Tres adolescentes fueron asesinadas brutalmente, pero los medios se enfocaron en su trabajo sexual, replicando violencia mediática al humillarlas y despojarlas de dignidad, en lugar de resaltar la gravedad del crimen. Esta división entre “buenas” y “malas” víctimas perpetúa la indiferencia social hacia las más vulnerables. Judicialmente, el caso fue caratulado como femicidio, reconociendo la violencia de género detrás del crimen, que va más allá de disputas narco.
Tres adolescentes fueron asesinadas con brutalidad. Una todavía era menor de edad, las otras dos apenas habían alcanzado la mayoría. Esa sola circunstancia bastaría para dimensionar la gravedad: eran jóvenes, estaban en situación de vulnerabilidad, y el Estado fracasó en protegerlas. Sin embargo, lo que repitieron los medios no fue el espanto del crimen sino su trabajo sexual. Se dieron nombres, se mostraron fotos, se insistió en llamarlas “prostitutas”. Como si esa etiqueta alcanzara para explicar la muerte. Como si su vida valiera menos.
Esa cobertura constituye violencia mediática, en los términos de la Ley 26.485: mensajes o imágenes que humillan, discriminan o atentan contra la dignidad de mujeres y adolescentes. Aquí no fue un efecto colateral: fue el centro del relato. La operación es conocida: dividir a las muertas en “buenas” y “malas víctimas”. Las buenas son las que encajan en el molde de inocencia; las malas son sospechadas incluso en la muerte: pobres, trabajadoras sexuales, habitantes de barrios atravesados por el narcomenudeo. Así, la indignación social se vuelve selectiva: lloramos a unas, silenciamos a otras.
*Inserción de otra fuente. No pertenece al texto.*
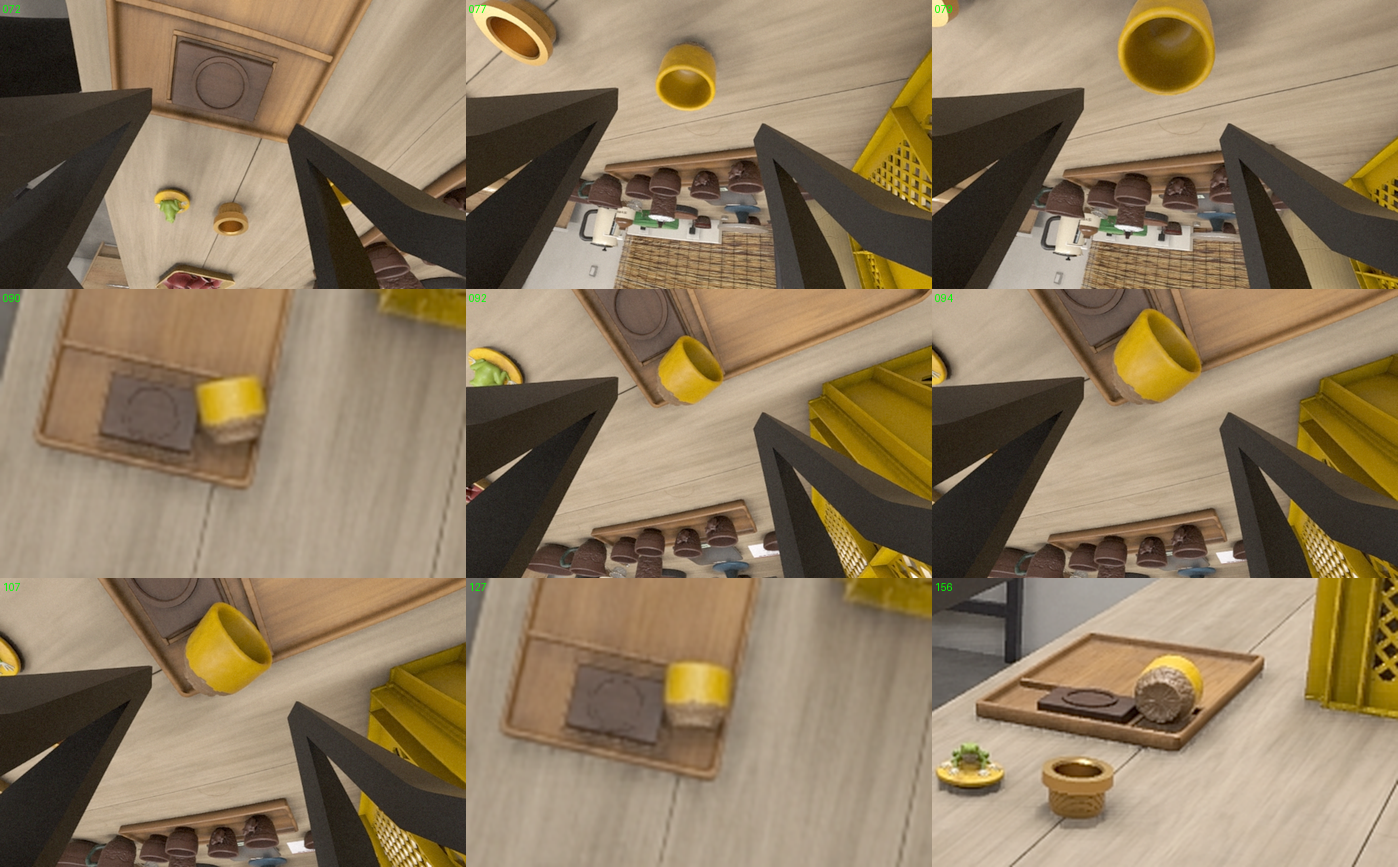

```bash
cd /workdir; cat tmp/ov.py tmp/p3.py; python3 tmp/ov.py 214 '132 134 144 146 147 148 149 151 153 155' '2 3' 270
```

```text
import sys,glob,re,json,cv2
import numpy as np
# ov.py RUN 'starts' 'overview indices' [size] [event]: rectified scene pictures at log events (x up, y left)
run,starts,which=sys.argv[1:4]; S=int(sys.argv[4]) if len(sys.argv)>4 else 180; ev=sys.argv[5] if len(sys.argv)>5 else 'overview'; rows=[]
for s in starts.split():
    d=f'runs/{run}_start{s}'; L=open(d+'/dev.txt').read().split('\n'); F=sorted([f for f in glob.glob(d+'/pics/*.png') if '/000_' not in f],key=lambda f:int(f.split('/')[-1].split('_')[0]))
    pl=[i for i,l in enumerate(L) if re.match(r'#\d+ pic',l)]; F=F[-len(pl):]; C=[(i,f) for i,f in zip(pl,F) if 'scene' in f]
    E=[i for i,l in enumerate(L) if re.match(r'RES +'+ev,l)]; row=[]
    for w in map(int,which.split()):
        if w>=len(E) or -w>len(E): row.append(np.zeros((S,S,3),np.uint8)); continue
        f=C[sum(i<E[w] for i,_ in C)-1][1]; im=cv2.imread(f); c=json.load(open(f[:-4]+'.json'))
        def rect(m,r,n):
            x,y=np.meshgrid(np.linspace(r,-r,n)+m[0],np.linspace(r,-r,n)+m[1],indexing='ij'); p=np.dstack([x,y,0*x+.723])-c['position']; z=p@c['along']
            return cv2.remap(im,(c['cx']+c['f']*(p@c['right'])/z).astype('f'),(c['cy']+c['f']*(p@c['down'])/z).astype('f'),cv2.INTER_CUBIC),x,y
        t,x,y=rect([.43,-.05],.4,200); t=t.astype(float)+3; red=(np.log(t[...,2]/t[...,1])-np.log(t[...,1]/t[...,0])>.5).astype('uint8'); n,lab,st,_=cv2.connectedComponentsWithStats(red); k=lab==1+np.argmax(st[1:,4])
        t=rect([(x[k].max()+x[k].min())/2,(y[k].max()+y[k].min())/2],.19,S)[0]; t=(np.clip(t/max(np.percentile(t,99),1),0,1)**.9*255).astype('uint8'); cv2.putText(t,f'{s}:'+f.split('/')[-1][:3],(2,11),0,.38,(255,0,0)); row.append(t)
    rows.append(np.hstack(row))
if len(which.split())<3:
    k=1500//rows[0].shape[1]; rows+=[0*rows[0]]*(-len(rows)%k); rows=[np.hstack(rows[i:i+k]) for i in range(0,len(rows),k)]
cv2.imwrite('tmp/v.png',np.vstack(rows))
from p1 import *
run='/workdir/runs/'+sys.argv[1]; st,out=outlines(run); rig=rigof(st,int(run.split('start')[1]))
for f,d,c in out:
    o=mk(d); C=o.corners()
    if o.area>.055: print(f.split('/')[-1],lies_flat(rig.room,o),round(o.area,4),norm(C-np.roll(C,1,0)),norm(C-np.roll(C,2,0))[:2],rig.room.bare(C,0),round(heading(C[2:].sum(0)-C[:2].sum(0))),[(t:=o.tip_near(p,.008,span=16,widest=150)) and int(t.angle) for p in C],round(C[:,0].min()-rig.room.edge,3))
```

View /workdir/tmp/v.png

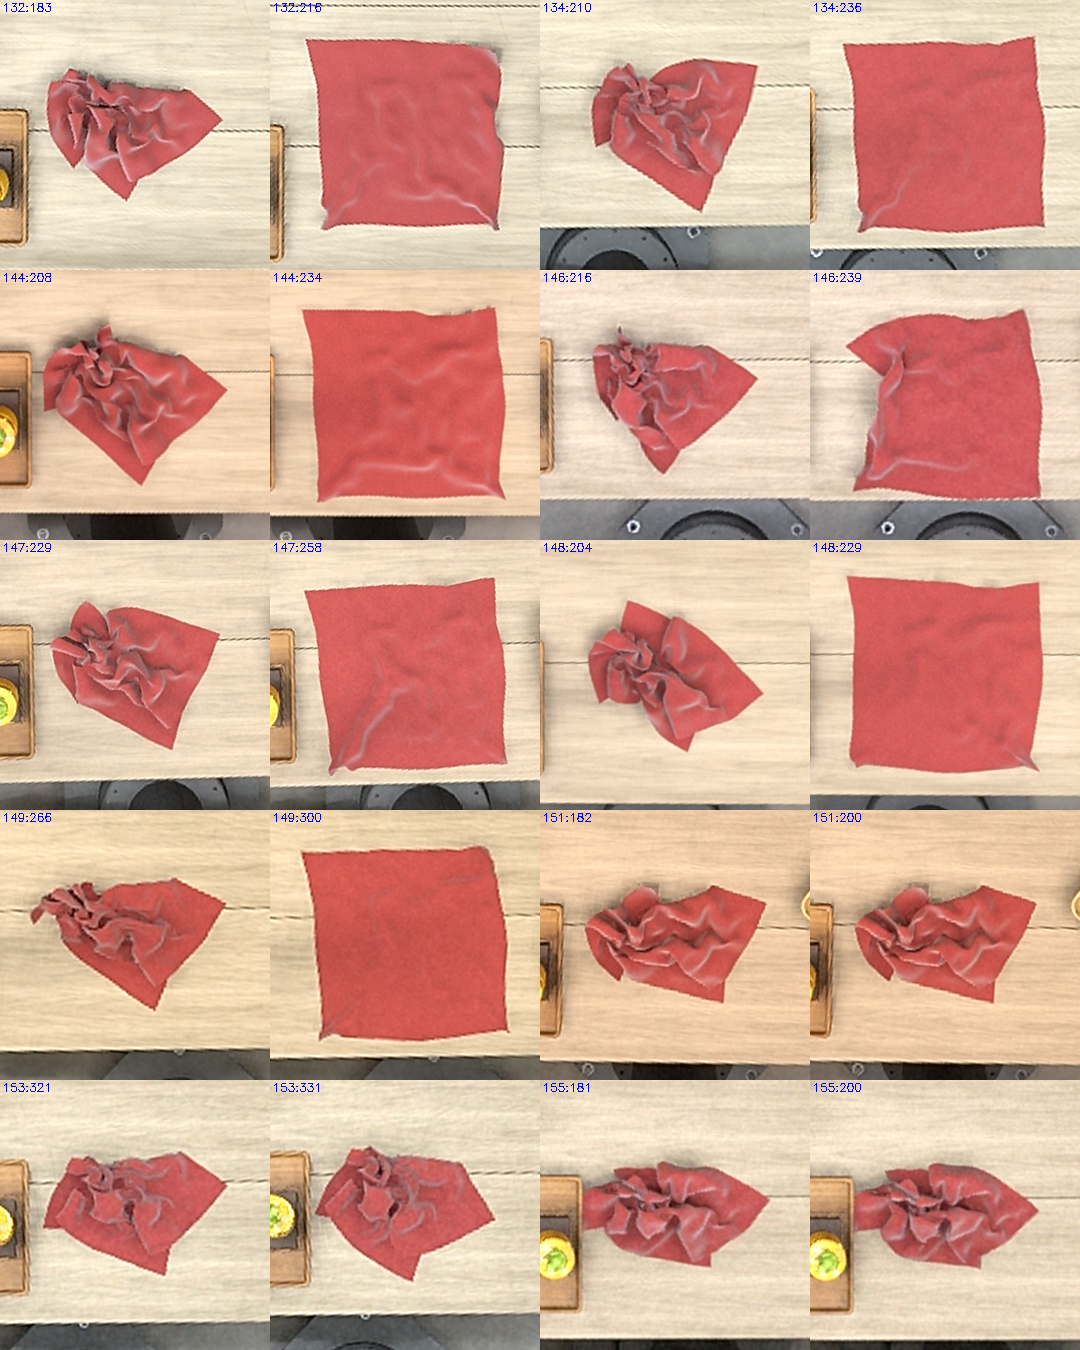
En lo judicial, la causa dio un giro: el fiscal de La Matanza, especializado en homicidios, resolvió caratular el hecho como femicidio. No se descarta la trama narco —la investigación sigue su curso—, pero reconocer la violencia de género es un paso político y jurídico fundamental. Porque cuando los crímenes exhiben un ensañamiento diferencial contra mujeres y adolescentes, no se trata solo de disputas territoriales o ajustes mafiosos: es violencia patriarcal que se manifiesta en sus formas más extremas.
En paralelo, no puede pasarse por alto otro dato inquietante: dos semanas antes, empresas como Shell e YPF difundieron publicidades donde mujeres eran mostradas dentro de bolsas, cargadas en una tráfico blanca, bajo la lógica de que eran molestas y había que descartarlas. Esa iconografía, disfrazada de marketing, instala la idea de que las mujeres son desechables. Cuando la violencia simbólica precede a la violencia material, no hablamos de coincidencias: hablamos de un entramado cultural que legitima y reproduce la crueldad.
Lo más doloroso es constatar cómo la narración mediática también puede transformarse en una forma de agresión. No alcanza con la muerte física: a las víctimas se las despoja de dignidad cuando se las reduce a un estigma. Contar sin perspectiva de género ni de juventud es repetir la violencia en otro registro, multiplicarla y banalizarla.
La pregunta persiste: ¿qué vidas consideramos dignas de justicia y qué muertes merecen duelo? Mientras la respuesta siga dependiendo del barrio, de la edad o del trabajo de las víctimas, seguiremos presos de la pedagogía del desprecio. Y esa también es violencia.